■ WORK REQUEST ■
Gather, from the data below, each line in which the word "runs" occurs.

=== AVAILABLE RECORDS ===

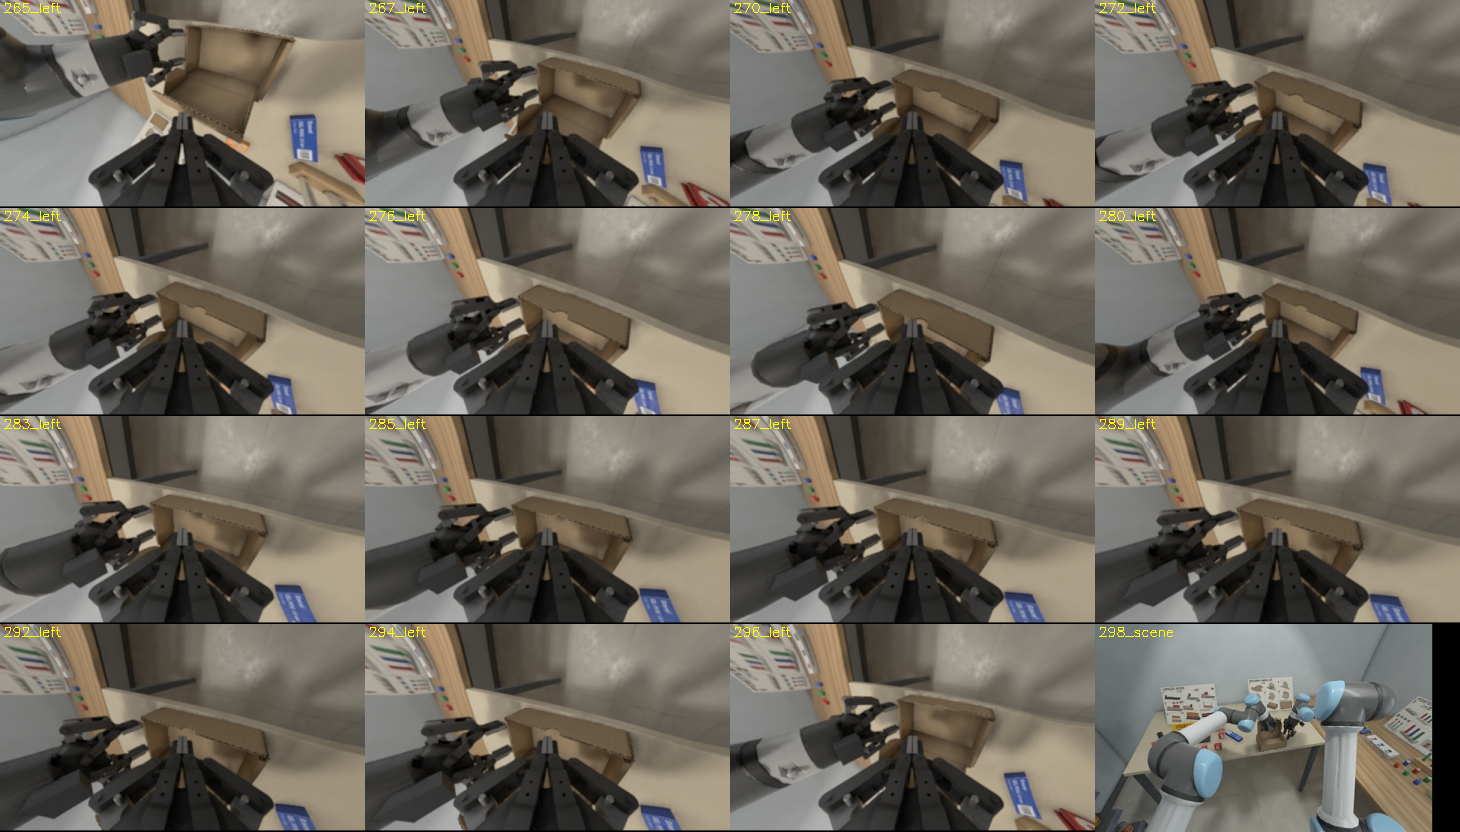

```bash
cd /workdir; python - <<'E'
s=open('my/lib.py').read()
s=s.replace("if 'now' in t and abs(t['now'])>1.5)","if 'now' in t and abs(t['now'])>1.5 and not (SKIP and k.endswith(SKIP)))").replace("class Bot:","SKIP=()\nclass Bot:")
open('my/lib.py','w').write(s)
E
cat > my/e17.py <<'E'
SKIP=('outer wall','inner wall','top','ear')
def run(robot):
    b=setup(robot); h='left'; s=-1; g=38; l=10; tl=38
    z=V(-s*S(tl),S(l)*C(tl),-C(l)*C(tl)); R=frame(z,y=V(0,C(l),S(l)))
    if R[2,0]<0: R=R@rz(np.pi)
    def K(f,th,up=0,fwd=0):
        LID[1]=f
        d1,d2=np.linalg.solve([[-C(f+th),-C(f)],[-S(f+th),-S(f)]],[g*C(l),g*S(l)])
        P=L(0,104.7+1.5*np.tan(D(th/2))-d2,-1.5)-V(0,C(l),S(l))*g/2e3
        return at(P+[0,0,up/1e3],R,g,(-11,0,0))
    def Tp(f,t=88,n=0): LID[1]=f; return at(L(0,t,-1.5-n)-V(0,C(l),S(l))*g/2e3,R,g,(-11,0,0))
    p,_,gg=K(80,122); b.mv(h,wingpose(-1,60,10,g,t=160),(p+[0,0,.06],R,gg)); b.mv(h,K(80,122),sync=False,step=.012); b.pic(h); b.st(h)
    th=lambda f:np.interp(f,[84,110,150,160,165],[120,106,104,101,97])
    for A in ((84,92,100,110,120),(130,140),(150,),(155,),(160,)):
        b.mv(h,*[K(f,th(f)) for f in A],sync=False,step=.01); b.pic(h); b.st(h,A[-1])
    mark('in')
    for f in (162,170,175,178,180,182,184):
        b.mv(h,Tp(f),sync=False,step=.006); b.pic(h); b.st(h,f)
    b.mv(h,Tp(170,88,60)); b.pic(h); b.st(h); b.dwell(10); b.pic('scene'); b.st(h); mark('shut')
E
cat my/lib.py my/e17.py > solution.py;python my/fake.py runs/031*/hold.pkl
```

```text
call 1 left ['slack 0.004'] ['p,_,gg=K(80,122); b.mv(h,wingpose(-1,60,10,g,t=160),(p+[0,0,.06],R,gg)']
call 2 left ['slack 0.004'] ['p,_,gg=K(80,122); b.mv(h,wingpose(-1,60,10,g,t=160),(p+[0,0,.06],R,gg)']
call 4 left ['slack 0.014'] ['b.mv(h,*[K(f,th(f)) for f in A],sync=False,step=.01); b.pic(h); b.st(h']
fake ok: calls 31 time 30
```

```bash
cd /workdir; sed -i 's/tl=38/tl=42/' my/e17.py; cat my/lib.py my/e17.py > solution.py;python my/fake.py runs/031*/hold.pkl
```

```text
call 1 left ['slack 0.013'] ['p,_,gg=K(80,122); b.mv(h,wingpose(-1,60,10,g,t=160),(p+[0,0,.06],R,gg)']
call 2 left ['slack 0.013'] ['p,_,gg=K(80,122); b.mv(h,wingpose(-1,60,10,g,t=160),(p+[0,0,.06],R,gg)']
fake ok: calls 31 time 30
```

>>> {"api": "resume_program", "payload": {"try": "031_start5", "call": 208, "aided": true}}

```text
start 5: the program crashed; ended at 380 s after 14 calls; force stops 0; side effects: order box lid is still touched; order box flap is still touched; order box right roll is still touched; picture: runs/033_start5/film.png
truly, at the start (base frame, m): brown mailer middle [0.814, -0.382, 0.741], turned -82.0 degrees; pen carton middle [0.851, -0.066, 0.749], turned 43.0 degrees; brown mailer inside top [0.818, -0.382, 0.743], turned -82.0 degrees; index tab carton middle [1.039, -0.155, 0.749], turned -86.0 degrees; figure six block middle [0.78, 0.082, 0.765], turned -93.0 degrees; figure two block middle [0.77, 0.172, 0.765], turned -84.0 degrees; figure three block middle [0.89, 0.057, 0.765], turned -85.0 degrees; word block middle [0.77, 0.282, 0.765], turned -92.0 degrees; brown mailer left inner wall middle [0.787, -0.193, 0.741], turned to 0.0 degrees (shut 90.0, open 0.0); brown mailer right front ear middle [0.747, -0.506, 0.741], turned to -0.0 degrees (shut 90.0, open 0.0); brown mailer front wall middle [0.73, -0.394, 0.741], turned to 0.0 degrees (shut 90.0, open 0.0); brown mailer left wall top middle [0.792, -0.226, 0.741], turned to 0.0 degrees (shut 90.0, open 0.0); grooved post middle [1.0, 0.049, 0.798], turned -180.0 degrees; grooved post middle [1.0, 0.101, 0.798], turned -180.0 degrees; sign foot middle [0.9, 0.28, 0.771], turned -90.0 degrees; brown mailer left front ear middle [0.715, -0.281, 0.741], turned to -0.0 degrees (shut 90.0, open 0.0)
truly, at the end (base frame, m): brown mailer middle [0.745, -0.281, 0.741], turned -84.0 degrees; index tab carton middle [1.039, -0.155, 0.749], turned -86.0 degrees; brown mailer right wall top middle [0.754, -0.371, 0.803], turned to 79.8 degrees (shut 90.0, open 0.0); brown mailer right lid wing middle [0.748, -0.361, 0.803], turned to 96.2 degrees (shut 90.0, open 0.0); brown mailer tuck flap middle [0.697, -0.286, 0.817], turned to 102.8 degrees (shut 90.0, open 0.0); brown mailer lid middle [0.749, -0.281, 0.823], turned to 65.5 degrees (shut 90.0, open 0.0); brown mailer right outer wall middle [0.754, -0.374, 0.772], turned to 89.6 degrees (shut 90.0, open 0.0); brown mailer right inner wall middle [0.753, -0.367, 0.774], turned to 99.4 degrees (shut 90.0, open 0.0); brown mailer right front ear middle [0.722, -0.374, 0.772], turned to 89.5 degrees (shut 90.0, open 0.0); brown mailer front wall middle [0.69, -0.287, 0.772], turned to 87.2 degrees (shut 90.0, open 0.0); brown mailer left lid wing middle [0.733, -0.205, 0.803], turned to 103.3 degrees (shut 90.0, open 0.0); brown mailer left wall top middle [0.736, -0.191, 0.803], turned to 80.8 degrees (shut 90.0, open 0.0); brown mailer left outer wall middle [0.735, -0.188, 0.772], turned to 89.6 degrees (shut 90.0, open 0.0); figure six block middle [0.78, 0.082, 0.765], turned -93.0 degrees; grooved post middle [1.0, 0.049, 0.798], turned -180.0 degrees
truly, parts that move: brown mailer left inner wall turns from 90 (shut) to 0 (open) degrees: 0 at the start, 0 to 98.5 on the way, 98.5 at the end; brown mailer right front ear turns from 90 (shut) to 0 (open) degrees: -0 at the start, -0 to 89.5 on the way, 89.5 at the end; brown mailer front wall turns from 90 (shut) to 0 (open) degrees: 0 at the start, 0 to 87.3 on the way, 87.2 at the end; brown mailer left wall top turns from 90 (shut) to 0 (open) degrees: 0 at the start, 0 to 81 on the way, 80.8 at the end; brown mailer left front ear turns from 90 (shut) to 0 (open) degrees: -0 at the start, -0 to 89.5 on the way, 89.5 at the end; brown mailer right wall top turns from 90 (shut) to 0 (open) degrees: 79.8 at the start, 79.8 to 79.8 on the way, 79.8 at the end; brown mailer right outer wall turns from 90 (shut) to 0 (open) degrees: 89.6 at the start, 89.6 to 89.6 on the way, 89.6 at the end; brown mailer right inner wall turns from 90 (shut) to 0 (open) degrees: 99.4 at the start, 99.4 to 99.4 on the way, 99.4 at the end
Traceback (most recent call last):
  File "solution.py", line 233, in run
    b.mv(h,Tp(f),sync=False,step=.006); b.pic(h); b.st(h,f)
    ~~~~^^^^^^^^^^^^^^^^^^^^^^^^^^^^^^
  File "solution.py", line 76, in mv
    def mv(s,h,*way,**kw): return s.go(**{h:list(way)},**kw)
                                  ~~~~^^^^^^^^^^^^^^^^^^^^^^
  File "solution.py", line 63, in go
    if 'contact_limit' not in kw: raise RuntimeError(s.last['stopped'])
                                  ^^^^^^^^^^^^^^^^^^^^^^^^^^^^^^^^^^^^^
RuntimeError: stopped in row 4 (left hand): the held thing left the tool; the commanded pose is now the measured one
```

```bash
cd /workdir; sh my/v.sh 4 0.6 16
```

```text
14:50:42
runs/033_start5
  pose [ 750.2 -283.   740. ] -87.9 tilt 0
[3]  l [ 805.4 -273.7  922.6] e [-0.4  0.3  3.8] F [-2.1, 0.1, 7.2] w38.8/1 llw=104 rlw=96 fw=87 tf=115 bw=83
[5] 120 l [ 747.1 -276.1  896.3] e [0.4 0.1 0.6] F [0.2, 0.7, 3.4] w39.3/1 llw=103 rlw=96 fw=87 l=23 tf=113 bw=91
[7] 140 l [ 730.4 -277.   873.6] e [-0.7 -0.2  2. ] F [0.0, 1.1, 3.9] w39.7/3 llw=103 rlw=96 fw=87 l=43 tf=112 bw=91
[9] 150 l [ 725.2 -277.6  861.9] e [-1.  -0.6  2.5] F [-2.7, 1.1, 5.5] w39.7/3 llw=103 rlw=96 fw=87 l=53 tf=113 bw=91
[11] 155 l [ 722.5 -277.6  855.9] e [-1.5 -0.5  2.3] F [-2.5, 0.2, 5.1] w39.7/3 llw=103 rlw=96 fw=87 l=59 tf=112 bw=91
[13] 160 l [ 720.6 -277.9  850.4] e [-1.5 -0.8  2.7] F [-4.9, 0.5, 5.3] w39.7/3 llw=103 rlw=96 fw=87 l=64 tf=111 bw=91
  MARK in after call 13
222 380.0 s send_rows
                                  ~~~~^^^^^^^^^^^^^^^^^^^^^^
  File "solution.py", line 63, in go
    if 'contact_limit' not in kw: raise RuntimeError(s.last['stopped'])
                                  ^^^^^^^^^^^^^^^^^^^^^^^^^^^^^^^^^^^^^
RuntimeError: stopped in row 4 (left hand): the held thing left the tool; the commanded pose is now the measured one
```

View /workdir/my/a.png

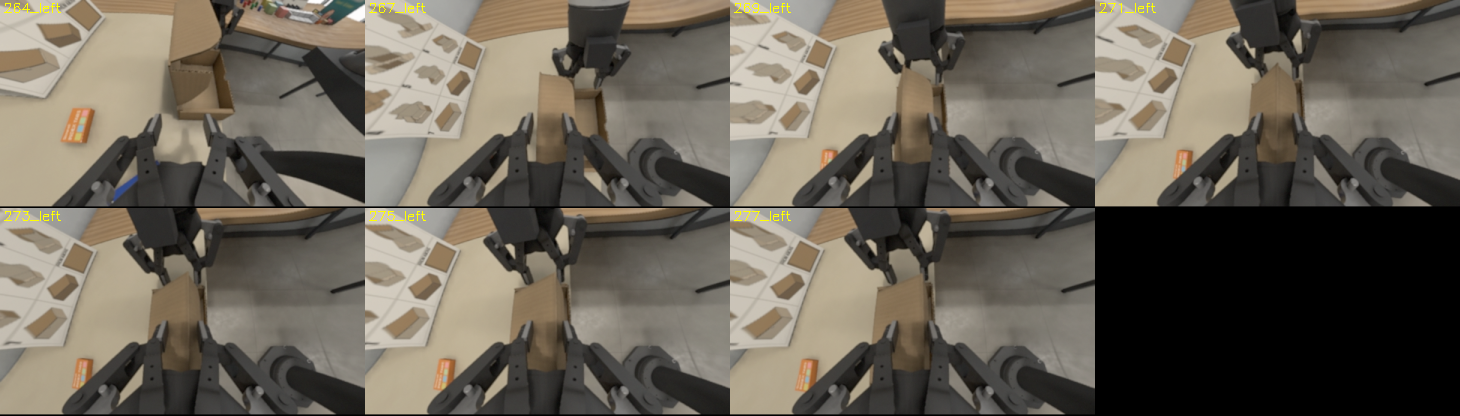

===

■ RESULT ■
cat my/lib.py my/e17.py > solution.py;python my/fake.py runs/031*/hold.pkl
cd /workdir; sed -i 's/tl=38/tl=42/' my/e17.py; cat my/lib.py my/e17.py > solution.py;python my/fake.py runs/031*/hold.pkl
start 5: the program crashed; ended at 380 s after 14 calls; force stops 0; side effects: order box lid is still touched; order box flap is still touched; order box right roll is still touched; picture: runs/033_start5/film.png
runs/033_start5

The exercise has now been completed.